There was shock and disbelief in his voice. “Truth plays no part in reporting,” I told him.
Before he could respond, I went on.
“Remember what I told you before: facts are what matter in reporting, not truth. Truth is subjective – your truth is not my truth and my truth is not the truth of that person over there; truth is biased by our own experiences and beliefs. Only facts are neutral and unweighted.”
Nietzsche has been most reviled by so many for his refusal to present us with comfortable, convenient “truths.”
Detractors point angrily at the Superman theory (which, while I disagree with it, is not only misunderstood but also was manipulated beyond what Nietzsche intended for the purposes of the Nazis) and he is vilified for advocating an unmoral philosophical perspective.
His apologists shyly respond that, as in the case of Machiavelli, Nietzsche was writing only as an observer of his times and was stating things as they were, not as how they should be.
But in these arguments, the issue – at least as far as I am concerned – is lost.
There are few among us who, as Nietzsche pointed out, would not prefer a convenient and comfortable lie to the harsh and frightening truth. While his purpose was to trace the origins of this “will to truth” to religion and what he saw as its falsehoods, what else we can take from it the idea that – to paraphrase Jack Nicholson – “We can’t take the truth.”
We want things to be better – our idea of better.
In trying to convey this concept to the student, I saw that there is a gap that exists in our knowledge. We have been taught for so long that truth is concrete, undeniable, irrefutable, irresistible. Truth is . . . Truth.

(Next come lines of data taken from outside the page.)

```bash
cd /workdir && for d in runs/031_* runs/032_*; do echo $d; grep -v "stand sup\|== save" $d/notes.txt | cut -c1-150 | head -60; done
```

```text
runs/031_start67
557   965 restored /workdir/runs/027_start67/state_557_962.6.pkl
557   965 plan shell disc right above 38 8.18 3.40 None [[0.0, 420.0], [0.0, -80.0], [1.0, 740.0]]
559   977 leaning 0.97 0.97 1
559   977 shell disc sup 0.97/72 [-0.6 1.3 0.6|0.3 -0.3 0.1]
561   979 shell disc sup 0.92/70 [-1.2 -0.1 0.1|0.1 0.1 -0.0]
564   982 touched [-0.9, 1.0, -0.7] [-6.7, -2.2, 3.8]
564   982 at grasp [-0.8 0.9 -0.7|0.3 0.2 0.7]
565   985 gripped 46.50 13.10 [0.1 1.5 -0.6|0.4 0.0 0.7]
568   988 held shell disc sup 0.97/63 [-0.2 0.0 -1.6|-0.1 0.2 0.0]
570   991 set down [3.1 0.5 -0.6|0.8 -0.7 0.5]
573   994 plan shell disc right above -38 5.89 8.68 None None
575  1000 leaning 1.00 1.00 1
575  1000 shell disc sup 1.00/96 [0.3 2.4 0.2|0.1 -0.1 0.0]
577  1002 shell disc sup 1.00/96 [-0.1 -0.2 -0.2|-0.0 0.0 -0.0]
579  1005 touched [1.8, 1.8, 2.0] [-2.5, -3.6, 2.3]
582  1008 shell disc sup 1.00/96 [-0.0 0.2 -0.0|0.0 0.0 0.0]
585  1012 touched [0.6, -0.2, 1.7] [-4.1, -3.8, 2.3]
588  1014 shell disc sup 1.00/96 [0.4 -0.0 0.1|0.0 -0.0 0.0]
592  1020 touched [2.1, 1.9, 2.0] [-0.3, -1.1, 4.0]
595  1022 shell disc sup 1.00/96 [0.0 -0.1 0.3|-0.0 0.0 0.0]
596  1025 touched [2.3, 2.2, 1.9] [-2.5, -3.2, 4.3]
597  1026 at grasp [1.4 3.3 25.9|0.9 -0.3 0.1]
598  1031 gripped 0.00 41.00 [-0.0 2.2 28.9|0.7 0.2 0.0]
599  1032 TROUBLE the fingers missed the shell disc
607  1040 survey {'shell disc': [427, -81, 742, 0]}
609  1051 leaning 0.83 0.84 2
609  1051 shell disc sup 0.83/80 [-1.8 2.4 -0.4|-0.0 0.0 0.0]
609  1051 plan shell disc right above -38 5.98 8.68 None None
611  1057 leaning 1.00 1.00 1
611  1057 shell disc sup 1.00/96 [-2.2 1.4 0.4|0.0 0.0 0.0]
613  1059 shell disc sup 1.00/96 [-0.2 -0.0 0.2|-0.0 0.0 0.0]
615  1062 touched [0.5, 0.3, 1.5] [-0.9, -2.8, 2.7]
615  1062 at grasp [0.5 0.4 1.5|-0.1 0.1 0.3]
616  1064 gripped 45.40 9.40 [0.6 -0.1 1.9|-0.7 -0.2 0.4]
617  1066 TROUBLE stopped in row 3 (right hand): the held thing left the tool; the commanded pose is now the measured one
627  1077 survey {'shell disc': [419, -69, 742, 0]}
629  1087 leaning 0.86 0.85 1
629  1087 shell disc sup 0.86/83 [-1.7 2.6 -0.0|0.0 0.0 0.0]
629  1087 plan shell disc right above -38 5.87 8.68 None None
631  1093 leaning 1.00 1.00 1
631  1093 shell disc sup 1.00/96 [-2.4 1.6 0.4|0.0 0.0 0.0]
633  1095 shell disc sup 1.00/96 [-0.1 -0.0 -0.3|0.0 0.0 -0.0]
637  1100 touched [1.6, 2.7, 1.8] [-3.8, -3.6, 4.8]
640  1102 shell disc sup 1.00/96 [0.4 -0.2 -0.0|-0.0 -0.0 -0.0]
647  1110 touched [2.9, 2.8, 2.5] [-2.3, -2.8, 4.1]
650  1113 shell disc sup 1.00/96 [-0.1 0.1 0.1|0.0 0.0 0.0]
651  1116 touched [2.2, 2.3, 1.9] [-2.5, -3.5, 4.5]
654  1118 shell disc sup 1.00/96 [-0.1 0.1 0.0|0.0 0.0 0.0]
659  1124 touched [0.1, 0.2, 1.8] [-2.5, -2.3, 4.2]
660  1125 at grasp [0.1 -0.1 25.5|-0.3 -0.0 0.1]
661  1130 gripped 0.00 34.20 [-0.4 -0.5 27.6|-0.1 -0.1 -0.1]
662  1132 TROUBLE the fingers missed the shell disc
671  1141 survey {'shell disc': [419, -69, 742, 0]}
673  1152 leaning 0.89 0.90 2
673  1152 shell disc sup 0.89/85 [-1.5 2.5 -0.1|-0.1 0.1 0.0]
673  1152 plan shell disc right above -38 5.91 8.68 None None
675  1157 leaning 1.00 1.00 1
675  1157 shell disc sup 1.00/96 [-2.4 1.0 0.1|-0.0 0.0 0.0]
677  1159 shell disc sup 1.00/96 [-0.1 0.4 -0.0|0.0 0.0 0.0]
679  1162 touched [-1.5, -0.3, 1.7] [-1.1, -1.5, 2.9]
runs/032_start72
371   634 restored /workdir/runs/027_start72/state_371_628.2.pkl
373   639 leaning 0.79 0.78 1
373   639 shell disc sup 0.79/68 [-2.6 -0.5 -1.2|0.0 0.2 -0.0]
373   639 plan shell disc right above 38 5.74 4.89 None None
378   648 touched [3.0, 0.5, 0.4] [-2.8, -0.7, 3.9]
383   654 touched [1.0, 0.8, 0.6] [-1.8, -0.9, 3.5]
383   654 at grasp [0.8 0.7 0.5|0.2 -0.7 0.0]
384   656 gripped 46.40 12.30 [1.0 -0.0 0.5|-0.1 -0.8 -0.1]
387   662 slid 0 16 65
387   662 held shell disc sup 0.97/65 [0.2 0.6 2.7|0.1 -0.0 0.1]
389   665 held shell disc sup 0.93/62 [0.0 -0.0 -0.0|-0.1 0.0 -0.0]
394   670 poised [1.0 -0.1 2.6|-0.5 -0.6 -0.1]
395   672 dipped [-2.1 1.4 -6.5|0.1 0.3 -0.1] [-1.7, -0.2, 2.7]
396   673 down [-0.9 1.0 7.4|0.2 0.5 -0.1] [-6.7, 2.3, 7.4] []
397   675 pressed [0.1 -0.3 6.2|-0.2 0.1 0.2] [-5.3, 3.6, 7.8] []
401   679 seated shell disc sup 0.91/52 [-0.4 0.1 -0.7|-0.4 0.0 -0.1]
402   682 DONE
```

Nietzsche insisted that we seek Truth (as opposed to truth) because of the comfort it give us. It is solid, finite and, most of all, knowable. For that reason we must seek the Truth of all things, regardless of the facts that support or do not support them.
Truth: The Earth is 6,000 years old and was created in five days by a bearded man in a long white robe who sat down by a stream, scooped up some clay and punched and poked it to look just like him.
Truth: The Earth is 14.6 billion years old, was the result of an unfathomable explosion that, itself, was the result of strictly mathematically definable events and humans are the product of a natural, equally definable process of progression that has nothing at all to do with an intelligent intervention.
In these things, we take comfort that our prejudices and illusions are real and that we are not lost in the wilderness of vagueness and uncertainty.